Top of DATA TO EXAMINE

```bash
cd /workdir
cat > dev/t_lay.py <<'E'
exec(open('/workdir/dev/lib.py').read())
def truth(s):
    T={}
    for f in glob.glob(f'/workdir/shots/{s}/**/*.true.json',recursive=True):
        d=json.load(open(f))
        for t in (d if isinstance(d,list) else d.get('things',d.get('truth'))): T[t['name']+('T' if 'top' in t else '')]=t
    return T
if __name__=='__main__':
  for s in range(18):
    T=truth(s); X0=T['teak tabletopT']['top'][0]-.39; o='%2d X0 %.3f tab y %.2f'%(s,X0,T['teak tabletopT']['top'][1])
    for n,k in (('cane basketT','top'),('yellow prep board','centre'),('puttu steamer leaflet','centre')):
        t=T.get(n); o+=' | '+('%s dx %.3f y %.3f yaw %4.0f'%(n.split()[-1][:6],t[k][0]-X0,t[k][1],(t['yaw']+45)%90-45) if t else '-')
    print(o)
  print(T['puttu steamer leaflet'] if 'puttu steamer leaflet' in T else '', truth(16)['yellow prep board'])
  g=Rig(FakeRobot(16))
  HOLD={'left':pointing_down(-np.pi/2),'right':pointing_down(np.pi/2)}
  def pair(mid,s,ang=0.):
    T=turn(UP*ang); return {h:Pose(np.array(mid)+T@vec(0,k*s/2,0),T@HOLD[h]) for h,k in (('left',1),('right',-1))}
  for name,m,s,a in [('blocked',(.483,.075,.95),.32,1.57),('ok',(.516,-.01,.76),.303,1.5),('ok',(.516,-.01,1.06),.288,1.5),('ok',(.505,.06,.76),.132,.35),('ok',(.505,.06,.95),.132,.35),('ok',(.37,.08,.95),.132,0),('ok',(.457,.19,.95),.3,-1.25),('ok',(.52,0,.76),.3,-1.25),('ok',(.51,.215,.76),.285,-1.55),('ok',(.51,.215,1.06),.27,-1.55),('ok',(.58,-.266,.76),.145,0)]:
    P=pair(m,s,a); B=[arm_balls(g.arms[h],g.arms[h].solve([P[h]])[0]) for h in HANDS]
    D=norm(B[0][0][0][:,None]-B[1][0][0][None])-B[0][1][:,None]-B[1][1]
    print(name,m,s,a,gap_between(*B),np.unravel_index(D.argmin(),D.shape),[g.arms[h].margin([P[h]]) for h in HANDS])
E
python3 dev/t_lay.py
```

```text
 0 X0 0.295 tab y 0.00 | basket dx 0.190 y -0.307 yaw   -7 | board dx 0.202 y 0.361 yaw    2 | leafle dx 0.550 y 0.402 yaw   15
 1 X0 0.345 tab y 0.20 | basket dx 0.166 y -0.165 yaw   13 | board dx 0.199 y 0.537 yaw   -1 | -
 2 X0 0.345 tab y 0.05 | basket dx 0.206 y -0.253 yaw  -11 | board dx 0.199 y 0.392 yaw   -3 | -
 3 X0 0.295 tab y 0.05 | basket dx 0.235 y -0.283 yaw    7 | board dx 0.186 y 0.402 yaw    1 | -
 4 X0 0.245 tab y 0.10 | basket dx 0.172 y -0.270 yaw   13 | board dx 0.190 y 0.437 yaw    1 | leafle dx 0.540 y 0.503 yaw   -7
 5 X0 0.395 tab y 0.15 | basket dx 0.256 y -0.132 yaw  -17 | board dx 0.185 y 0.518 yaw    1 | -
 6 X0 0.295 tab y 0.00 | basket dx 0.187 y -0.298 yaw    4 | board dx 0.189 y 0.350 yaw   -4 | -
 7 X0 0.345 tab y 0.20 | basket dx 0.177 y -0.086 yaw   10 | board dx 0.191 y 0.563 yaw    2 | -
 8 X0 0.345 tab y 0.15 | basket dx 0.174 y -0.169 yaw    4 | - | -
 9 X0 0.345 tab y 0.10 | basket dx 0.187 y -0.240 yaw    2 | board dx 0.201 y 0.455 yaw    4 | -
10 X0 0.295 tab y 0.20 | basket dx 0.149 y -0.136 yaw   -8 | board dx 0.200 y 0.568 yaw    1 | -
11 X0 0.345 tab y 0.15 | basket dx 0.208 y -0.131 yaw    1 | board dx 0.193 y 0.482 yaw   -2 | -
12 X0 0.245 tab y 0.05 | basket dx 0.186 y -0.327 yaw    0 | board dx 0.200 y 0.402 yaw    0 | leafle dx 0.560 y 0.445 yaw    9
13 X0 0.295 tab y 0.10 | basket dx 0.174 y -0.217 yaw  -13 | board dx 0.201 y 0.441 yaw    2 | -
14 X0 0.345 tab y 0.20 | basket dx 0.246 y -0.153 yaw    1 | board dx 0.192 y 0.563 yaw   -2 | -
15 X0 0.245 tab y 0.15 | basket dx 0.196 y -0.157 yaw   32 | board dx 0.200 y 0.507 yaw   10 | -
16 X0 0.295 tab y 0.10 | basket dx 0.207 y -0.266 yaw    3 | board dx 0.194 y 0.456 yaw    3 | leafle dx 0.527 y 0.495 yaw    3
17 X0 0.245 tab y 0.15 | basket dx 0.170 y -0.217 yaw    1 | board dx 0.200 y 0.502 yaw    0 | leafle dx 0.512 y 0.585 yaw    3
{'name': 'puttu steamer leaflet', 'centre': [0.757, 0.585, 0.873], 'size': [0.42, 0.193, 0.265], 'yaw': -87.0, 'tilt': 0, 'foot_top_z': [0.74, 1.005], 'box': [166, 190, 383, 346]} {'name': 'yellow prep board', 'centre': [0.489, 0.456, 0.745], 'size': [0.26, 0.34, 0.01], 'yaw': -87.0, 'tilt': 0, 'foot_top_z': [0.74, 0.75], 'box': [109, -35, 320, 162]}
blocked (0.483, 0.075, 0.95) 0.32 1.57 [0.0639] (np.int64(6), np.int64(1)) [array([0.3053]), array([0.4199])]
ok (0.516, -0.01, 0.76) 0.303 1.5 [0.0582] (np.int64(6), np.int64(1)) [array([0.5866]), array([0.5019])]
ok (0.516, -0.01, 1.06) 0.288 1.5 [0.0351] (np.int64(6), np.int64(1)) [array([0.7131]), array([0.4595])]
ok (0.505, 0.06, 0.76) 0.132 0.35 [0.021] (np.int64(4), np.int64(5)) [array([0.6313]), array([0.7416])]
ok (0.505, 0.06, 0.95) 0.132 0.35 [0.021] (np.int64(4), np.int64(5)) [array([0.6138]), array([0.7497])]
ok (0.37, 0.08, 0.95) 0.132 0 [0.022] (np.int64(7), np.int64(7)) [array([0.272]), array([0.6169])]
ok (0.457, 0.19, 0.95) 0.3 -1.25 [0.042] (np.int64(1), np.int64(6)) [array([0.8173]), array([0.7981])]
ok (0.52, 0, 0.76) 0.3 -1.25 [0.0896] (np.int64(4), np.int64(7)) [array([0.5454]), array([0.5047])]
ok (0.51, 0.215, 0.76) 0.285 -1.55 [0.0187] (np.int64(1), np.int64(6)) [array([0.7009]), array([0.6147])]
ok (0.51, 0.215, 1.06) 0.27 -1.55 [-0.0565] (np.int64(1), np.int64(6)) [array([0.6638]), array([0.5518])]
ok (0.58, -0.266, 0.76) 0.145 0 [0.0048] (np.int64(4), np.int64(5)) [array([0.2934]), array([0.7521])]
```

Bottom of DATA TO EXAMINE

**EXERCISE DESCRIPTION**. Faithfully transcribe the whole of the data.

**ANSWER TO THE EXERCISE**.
```bash
cd /workdir
cat > dev/t_lay.py <<'E'
exec(open('/workdir/dev/lib.py').read())
def truth(s):
    T={}
    for f in glob.glob(f'/workdir/shots/{s}/**/*.true.json',recursive=True):
        d=json.load(open(f))
        for t in (d if isinstance(d,list) else d.get('things',d.get('truth'))): T[t['name']+('T' if 'top' in t else '')]=t
    return T
if __name__=='__main__':
  for s in range(18):
    T=truth(s); X0=T['teak tabletopT']['top'][0]-.39; o='%2d X0 %.3f tab y %.2f'%(s,X0,T['teak tabletopT']['top'][1])
    for n,k in (('cane basketT','top'),('yellow prep board','centre'),('puttu steamer leaflet','centre')):
        t=T.get(n); o+=' | '+('%s dx %.3f y %.3f yaw %4.0f'%(n.split()[-1][:6],t[k][0]-X0,t[k][1],(t['yaw']+45)%90-45) if t else '-')
    print(o)
  print(T['puttu steamer leaflet'] if 'puttu steamer leaflet' in T else '', truth(16)['yellow prep board'])
  g=Rig(FakeRobot(16))
  HOLD={'left':pointing_down(-np.pi/2),'right':pointing_down(np.pi/2)}
  def pair(mid,s,ang=0.):
    T=turn(UP*ang); return {h:Pose(np.array(mid)+T@vec(0,k*s/2,0),T@HOLD[h]) for h,k in (('left',1),('right',-1))}
  for name,m,s,a in [('blocked',(.483,.075,.95),.32,1.57),('ok',(.516,-.01,.76),.303,1.5),('ok',(.516,-.01,1.06),.288,1.5),('ok',(.505,.06,.76),.132,.35),('ok',(.505,.06,.95),.132,.35),('ok',(.37,.08,.95),.132,0),('ok',(.457,.19,.95),.3,-1.25),('ok',(.52,0,.76),.3,-1.25),('ok',(.51,.215,.76),.285,-1.55),('ok',(.51,.215,1.06),.27,-1.55),('ok',(.58,-.266,.76),.145,0)]:
    P=pair(m,s,a); B=[arm_balls(g.arms[h],g.arms[h].solve([P[h]])[0]) for h in HANDS]
    D=norm(B[0][0][0][:,None]-B[1][0][0][None])-B[0][1][:,None]-B[1][1]
    print(name,m,s,a,gap_between(*B),np.unravel_index(D.argmin(),D.shape),[g.arms[h].margin([P[h]]) for h in HANDS])
E
python3 dev/t_lay.py
```

```text
 0 X0 0.295 tab y 0.00 | basket dx 0.190 y -0.307 yaw   -7 | board dx 0.202 y 0.361 yaw    2 | leafle dx 0.550 y 0.402 yaw   15
 1 X0 0.345 tab y 0.20 | basket dx 0.166 y -0.165 yaw   13 | board dx 0.199 y 0.537 yaw   -1 | -
 2 X0 0.345 tab y 0.05 | basket dx 0.206 y -0.253 yaw  -11 | board dx 0.199 y 0.392 yaw   -3 | -
 3 X0 0.295 tab y 0.05 | basket dx 0.235 y -0.283 yaw    7 | board dx 0.186 y 0.402 yaw    1 | -
 4 X0 0.245 tab y 0.10 | basket dx 0.172 y -0.270 yaw   13 | board dx 0.190 y 0.437 yaw    1 | leafle dx 0.540 y 0.503 yaw   -7
 5 X0 0.395 tab y 0.15 | basket dx 0.256 y -0.132 yaw  -17 | board dx 0.185 y 0.518 yaw    1 | -
 6 X0 0.295 tab y 0.00 | basket dx 0.187 y -0.298 yaw    4 | board dx 0.189 y 0.350 yaw   -4 | -
 7 X0 0.345 tab y 0.20 | basket dx 0.177 y -0.086 yaw   10 | board dx 0.191 y 0.563 yaw    2 | -
 8 X0 0.345 tab y 0.15 | basket dx 0.174 y -0.169 yaw    4 | - | -
 9 X0 0.345 tab y 0.10 | basket dx 0.187 y -0.240 yaw    2 | board dx 0.201 y 0.455 yaw    4 | -
10 X0 0.295 tab y 0.20 | basket dx 0.149 y -0.136 yaw   -8 | board dx 0.200 y 0.568 yaw    1 | -
11 X0 0.345 tab y 0.15 | basket dx 0.208 y -0.131 yaw    1 | board dx 0.193 y 0.482 yaw   -2 | -
12 X0 0.245 tab y 0.05 | basket dx 0.186 y -0.327 yaw    0 | board dx 0.200 y 0.402 yaw    0 | leafle dx 0.560 y 0.445 yaw    9
13 X0 0.295 tab y 0.10 | basket dx 0.174 y -0.217 yaw  -13 | board dx 0.201 y 0.441 yaw    2 | -
14 X0 0.345 tab y 0.20 | basket dx 0.246 y -0.153 yaw    1 | board dx 0.192 y 0.563 yaw   -2 | -
15 X0 0.245 tab y 0.15 | basket dx 0.196 y -0.157 yaw   32 | board dx 0.200 y 0.507 yaw   10 | -
16 X0 0.295 tab y 0.10 | basket dx 0.207 y -0.266 yaw    3 | board dx 0.194 y 0.456 yaw    3 | leafle dx 0.527 y 0.495 yaw    3
17 X0 0.245 tab y 0.15 | basket dx 0.170 y -0.217 yaw    1 | board dx 0.200 y 0.502 yaw    0 | leafle dx 0.512 y 0.585 yaw    3
{'name': 'puttu steamer leaflet', 'centre': [0.757, 0.585, 0.873], 'size': [0.42, 0.193, 0.265], 'yaw': -87.0, 'tilt': 0, 'foot_top_z': [0.74, 1.005], 'box': [166, 190, 383, 346]} {'name': 'yellow prep board', 'centre': [0.489, 0.456, 0.745], 'size': [0.26, 0.34, 0.01], 'yaw': -87.0, 'tilt': 0, 'foot_top_z': [0.74, 0.75], 'box': [109, -35, 320, 162]}
blocked (0.483, 0.075, 0.95) 0.32 1.57 [0.0639] (np.int64(6), np.int64(1)) [array([0.3053]), array([0.4199])]
ok (0.516, -0.01, 0.76) 0.303 1.5 [0.0582] (np.int64(6), np.int64(1)) [array([0.5866]), array([0.5019])]
ok (0.516, -0.01, 1.06) 0.288 1.5 [0.0351] (np.int64(6), np.int64(1)) [array([0.7131]), array([0.4595])]
ok (0.505, 0.06, 0.76) 0.132 0.35 [0.021] (np.int64(4), np.int64(5)) [array([0.6313]), array([0.7416])]
ok (0.505, 0.06, 0.95) 0.132 0.35 [0.021] (np.int64(4), np.int64(5)) [array([0.6138]), array([0.7497])]
ok (0.37, 0.08, 0.95) 0.132 0 [0.022] (np.int64(7), np.int64(7)) [array([0.272]), array([0.6169])]
ok (0.457, 0.19, 0.95) 0.3 -1.25 [0.042] (np.int64(1), np.int64(6)) [array([0.8173]), array([0.7981])]
ok (0.52, 0, 0.76) 0.3 -1.25 [0.0896] (np.int64(4), np.int64(7)) [array([0.5454]), array([0.5047])]
ok (0.51, 0.215, 0.76) 0.285 -1.55 [0.0187] (np.int64(1), np.int64(6)) [array([0.7009]), array([0.6147])]
ok (0.51, 0.215, 1.06) 0.27 -1.55 [-0.0565] (np.int64(1), np.int64(6)) [array([0.6638]), array([0.5518])]
ok (0.58, -0.266, 0.76) 0.145 0 [0.0048] (np.int64(4), np.int64(5)) [array([0.2934]), array([0.7521])]
```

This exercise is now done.